Cloud computing represents the defacto standard for computing today, where a user can summon a large fleet of servers, and deploy a variety of user-customized infrastructure services (storage, resource management, scaling, monitoring) on them in a few clicks. In contrast to cloud computing, edge computing is an emerging computing paradigm where the majority of data is generated and processed in the field using decentralized, heterogeneous, and mobile computing devices and servers, often with limited resources.


This repository contains Terraform code (Infrastructure-as-Code) to deploy an n-node KubeEdge cluster, a Kubernetes based resource manager for the edge, onto the Google Cloud Platform and code to deploy an n-node KubeEdge cluster locally using Vagrant. Each virtual machine is then provisioned using Ansible playbooks.

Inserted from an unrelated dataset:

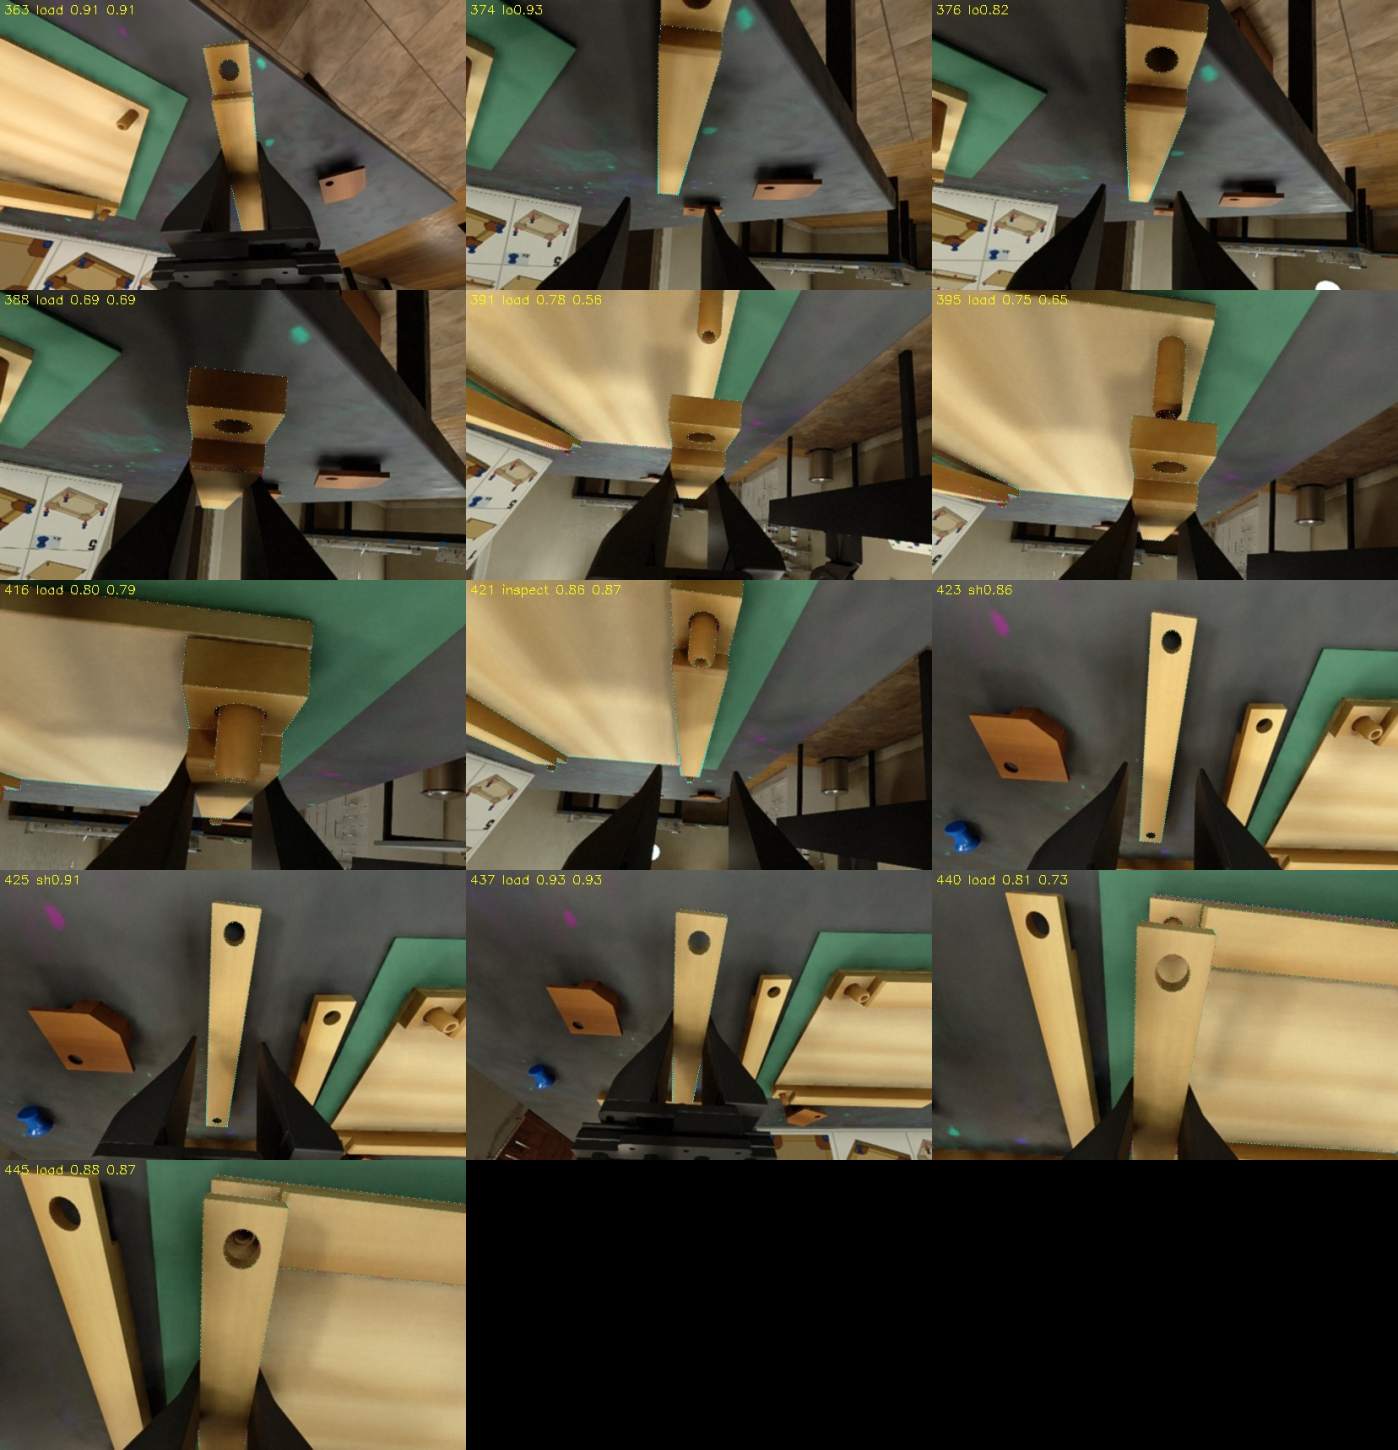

This project is done in the context of the course Distributed Systems at the Vrije Universiteit Amsterdam, 2021.

Repository Structure

  • cloud_benchmark/ contains all files required to deploy the KubeEdge cluster to Google Cloud using Terraform.
    • cloud_benchmark/ansible contains the Ansible playbooks for the cloudcore and edgecore nodes as well as the manifest to enable the metrics-server on the cloudcore.
    • cloud_benchmark/modules contains two modules with the definitions for the google_compute_instance and networking.
  • local_benchmark/ contains all files required to deploy the KubeEdge cluster on multiple virtual machines using Vagrant.
    • local_benchmark/manifests/cloudcore/ contains the manifest used to deploy the metrics server on the cloudcore.
    • local_benchmark/playbooks/ contains the Ansible playbooks to provision the cloudcore and edgecore virtual machines.
  • edge-benchmark-report-VU.pdf: The report with project details, benchmark and general findings.

General setup

In the local and cloud setup, one VM is provisioned as the Cloudcore and one or multiple VMs are provisioned as Edgecore nodes. The communication is done using a subnet (either Virtualbox net locally or Google Cloud subnetwork).

Local Setup

For the local setup, Vagrant from Hashicorp is used. It provides a way to deploy VMs with a Hypervisor of choice on a easy way with the configuration declared in a Vagrantfile. In order to execute KubeEdge locally, we need to install Vagrant and Virtualbox.

Prerequisites

  1. Download and install Virtualbox: https://www.virtualbox.org/wiki/Downloads
  2. Download and install Vagrant: https://www.vagrantup.com/downloads. More information about the installation can be found here: https://www.vagrantup.com/docs/installation. Be aware that running Vagrant with multiple hypervisors can cause problems, as mentioned in the documentation of Vagrant.
  3. Clone this repository and navigate to the folder local_benchmark.

Vagrant (VM deployment)

We take a closer look on the Vagrant file:

# -*- mode: ruby -*-
# vi: set ft=ruby :

Vagrant.configure("2") do |config|
  config.vm.define "cloudcore" do |cloudcore|
    cloudcore.vm.box = "ubuntu/bionic64"
    cloudcore.vm.hostname = "cloudcore"
    cloudcore.vm.synced_folder "manifests/", "/home/vagrant/manifests"
    cloudcore.vm.network "private_network", ip: "192.168.56.2"
    cloudcore.vm.provider "virtualbox" do |v|
      v.memory = 2048
      v.cpus = 2
    end
    config.vm.provision "ansible_local" do |ansible_cloudcore|
      ansible_cloudcore.playbook = "playbooks/cloud_playbook.yml"
      ansible_cloudcore.config_file = "playbooks/ansible.cfg"
    end
  end
end
Vagrant.configure("2") do |config_edge|
  config_edge.vm.box = "ubuntu/bionic64"
  config_edge.vm.synced_folder "manifests/edgecore", "/home/vagrant/manifests/edgecore"
  config_edge.vm.provider "virtualbox" do |box_config|
    box_config.memory = 1024
    box_config.cpus = 1
  end
  N = 1 # One edgenode(s)
  (1..N).each do |edge_id|
    config_edge.vm.define "edgenode-#{edge_id}" do |edgenode|
      # Defining VM properties
      edgenode.vm.hostname = "edgenode-#{edge_id}"
      edgenode.vm.network "private_network", ip: "192.168.56.#{edge_id + 100}"
      if edge_id == N
        edgenode.vm.provision "ansible" do |ansible_edgecore|
          ansible_edgecore.limit = "all"
          ansible_edgecore.playbook = "playbooks/edge_playbook.yml"
          ansible_edgecore.config_file = "playbooks/ansible.cfg"
        end
      end
    end
  end
end

The Vagrant file contains Ruby-code with definitions of our virtual machines. As can be seen, we create a cloudcore VM and 1 EdgeCore node. Under the cloudcore.vm.provider we can specify other specifications than the default specifications with Virtualbox. More options can be found in the documentation.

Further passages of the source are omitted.